Arumi tahu karena seseorang memberitahukan kepadanya bahwa memang Alysa lah yang menyebarkan berita itu. Kehidupan sekolahnya tidak berbeda jauh dengan dengan saat ia masih SMP, di SMA bahkan jauh lebih parah.

Arumi tidak mau mengingat-ingat masa kelam itu lagi. Sekarang ia sudah berhasil menjaga dirinya, melakukan pengalaman pertama bersama suaminya, dan menyerahkan seluruh hidupnya kepada suaminya. 

Sudah tidak ada yang membuat Arumi khawatir lagi.

Bertahun-tahun Arumi tidak pernah bertemu dengan mereka yang melecehkannya, Arumi yakin ia tidak akan pernah bertemu dengan mereka sampai ia mati.

Mereka terengah, napas mereka saling memburu satu sama lain sebelum akhirnya Reigan ambruk di sisi Arumi. Meski seluruh tubuhnya terasa remuk, Arumi tetap mengubah posisinya, yang tadinya telentang menjadi berbaring miring menghadap sang suami. Arumi menatap Reigan yang masih mengatur napas.
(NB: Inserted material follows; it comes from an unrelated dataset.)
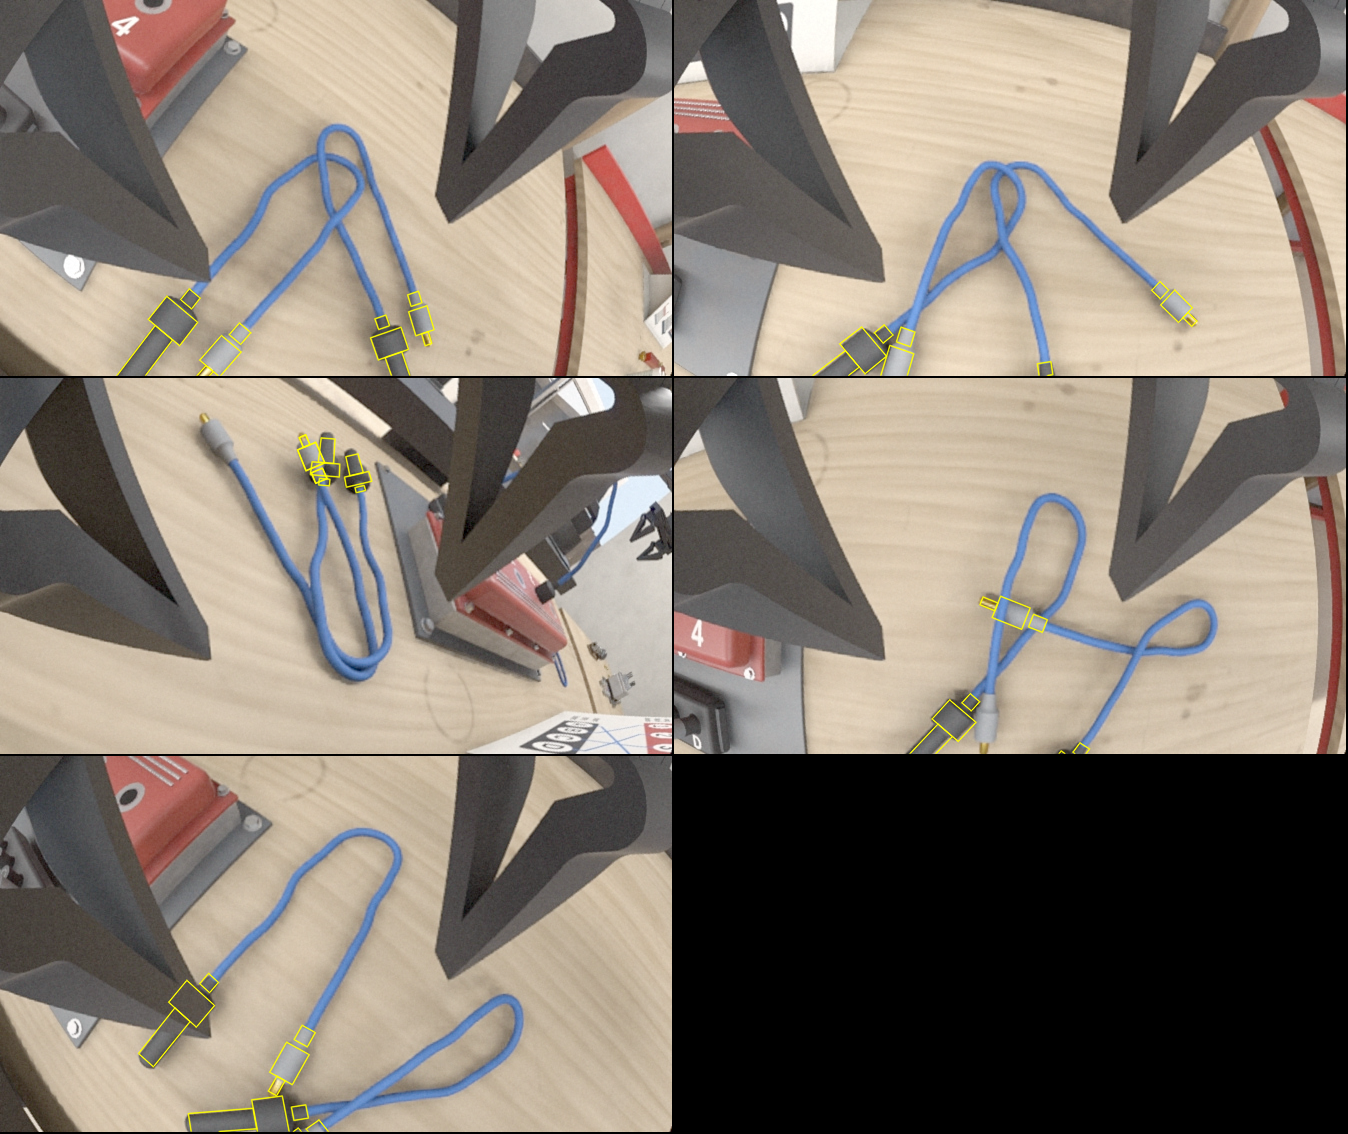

"Aku boleh peluk kamu mas?" Arumi meminta izin.

"Tentu saja!"

Jawaban Reigan membuat Arumi tersenyum lebar. Ia kemudian merapatkan tubuh kepada pria itu meski masih dibanjiri keringat.

Arumi meletakan sebelah tangan di dada Reigan. Sementara wajahnya sengaja disembunyikan di antara lipatan tangan pria itu dan dadanya yang tidak ditumbuhi rambut sama sekali.

Setelah mengobrol ringan beberapa saat, keduanya kemudian terlelap.